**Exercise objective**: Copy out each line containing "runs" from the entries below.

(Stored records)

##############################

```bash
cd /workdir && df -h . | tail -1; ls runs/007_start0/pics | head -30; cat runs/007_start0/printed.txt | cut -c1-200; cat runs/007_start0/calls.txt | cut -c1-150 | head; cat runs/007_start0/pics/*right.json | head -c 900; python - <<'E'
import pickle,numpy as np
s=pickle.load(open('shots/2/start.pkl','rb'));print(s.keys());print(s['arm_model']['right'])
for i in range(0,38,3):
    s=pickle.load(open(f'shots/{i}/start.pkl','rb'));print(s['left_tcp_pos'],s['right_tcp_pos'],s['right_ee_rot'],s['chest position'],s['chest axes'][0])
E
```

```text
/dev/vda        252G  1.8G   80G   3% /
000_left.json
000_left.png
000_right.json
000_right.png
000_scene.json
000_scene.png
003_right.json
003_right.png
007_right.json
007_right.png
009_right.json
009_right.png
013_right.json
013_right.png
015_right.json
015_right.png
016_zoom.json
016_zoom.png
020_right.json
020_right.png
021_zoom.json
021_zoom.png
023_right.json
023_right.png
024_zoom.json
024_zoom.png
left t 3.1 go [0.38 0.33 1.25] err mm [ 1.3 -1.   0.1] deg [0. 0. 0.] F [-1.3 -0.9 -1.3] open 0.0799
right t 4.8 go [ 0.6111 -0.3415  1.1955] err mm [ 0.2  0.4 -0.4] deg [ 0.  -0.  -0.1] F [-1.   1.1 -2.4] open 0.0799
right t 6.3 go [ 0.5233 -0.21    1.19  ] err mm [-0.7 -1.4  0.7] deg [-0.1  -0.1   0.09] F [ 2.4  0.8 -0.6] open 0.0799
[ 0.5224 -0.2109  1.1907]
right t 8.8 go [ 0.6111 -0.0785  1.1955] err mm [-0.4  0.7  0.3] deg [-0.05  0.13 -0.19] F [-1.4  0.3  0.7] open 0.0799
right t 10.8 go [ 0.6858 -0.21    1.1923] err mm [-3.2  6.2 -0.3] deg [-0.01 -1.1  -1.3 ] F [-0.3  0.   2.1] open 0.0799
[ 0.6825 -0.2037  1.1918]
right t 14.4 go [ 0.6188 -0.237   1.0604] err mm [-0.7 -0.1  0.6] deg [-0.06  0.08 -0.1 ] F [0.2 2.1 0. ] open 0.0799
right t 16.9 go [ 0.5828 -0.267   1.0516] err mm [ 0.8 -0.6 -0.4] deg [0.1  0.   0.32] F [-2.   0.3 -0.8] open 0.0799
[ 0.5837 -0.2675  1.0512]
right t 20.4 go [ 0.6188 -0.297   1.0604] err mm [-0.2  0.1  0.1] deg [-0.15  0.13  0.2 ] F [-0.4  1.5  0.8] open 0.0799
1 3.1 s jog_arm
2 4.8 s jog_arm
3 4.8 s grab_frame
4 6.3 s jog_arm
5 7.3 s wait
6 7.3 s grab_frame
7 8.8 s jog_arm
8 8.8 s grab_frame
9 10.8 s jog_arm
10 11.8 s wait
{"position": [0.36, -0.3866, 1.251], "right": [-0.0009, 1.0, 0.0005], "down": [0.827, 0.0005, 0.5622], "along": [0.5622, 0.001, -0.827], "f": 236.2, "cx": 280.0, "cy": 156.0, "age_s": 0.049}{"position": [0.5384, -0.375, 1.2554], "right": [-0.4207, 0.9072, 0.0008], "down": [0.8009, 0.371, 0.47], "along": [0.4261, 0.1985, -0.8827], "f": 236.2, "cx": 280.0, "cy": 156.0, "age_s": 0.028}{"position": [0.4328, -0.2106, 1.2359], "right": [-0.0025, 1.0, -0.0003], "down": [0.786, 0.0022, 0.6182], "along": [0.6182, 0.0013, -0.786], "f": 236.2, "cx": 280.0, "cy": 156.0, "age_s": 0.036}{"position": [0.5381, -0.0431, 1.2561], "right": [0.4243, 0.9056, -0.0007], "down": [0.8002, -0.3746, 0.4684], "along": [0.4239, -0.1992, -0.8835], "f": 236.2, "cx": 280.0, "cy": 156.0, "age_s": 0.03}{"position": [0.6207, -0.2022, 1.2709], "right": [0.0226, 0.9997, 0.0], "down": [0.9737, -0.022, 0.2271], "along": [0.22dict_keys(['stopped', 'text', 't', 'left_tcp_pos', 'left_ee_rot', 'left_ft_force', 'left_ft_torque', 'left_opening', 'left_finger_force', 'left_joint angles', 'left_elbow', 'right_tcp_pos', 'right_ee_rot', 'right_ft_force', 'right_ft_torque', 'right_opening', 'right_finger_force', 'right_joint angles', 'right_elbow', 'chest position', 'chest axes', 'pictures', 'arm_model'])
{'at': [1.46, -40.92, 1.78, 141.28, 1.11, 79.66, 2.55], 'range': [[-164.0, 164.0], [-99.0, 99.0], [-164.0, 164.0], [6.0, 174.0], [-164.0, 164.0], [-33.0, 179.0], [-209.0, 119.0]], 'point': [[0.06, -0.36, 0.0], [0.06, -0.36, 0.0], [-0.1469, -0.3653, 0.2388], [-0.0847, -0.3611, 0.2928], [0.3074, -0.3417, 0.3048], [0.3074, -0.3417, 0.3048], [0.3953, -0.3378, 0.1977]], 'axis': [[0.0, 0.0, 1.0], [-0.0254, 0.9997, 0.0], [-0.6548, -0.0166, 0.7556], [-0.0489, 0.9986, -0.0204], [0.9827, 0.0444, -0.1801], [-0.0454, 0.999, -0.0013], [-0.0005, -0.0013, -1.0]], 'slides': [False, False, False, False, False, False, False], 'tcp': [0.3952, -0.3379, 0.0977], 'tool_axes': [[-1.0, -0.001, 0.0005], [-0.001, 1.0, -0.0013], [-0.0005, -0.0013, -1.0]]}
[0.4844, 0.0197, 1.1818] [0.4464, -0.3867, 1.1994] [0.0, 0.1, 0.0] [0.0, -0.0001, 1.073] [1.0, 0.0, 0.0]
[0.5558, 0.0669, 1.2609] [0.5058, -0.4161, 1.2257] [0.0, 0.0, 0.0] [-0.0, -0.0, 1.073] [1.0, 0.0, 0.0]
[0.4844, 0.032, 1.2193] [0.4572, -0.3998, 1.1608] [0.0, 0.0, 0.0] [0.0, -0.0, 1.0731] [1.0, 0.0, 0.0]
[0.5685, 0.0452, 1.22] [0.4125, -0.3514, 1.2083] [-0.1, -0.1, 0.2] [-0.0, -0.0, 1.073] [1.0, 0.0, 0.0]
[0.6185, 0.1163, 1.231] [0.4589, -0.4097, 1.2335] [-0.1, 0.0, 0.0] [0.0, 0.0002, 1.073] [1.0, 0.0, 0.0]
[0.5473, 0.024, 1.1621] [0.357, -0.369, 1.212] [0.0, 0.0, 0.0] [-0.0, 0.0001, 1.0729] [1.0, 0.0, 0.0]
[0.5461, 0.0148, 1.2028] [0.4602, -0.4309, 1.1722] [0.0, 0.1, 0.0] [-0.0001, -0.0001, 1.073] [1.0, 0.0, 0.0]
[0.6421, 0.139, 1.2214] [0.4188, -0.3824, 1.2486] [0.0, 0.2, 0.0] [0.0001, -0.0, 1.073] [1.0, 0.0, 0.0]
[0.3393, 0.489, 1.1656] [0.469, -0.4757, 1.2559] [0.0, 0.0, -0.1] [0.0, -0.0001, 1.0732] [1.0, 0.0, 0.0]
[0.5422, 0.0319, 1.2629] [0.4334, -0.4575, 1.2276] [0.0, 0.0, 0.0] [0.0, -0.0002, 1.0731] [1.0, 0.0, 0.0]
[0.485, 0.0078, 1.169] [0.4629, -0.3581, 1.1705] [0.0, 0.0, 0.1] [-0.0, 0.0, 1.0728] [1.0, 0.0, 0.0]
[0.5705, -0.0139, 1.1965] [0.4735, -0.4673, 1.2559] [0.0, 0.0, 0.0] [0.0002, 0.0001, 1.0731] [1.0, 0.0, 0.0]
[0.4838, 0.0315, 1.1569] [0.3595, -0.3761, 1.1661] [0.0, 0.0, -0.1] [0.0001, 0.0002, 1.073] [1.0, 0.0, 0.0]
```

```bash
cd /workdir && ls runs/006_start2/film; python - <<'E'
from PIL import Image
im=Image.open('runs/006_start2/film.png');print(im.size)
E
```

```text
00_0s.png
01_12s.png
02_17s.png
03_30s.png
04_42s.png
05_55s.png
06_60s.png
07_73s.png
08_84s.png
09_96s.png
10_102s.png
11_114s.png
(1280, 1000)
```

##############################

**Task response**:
cd /workdir && df -h . | tail -1; ls runs/007_start0/pics | head -30; cat runs/007_start0/printed.txt | cut -c1-200; cat runs/007_start0/calls.txt | cut -c1-150 | head; cat runs/007_start0/pics/*right.json | head -c 900; python - <<'E'
cd /workdir && ls runs/006_start2/film; python - <<'E'
im=Image.open('runs/006_start2/film.png');print(im.size)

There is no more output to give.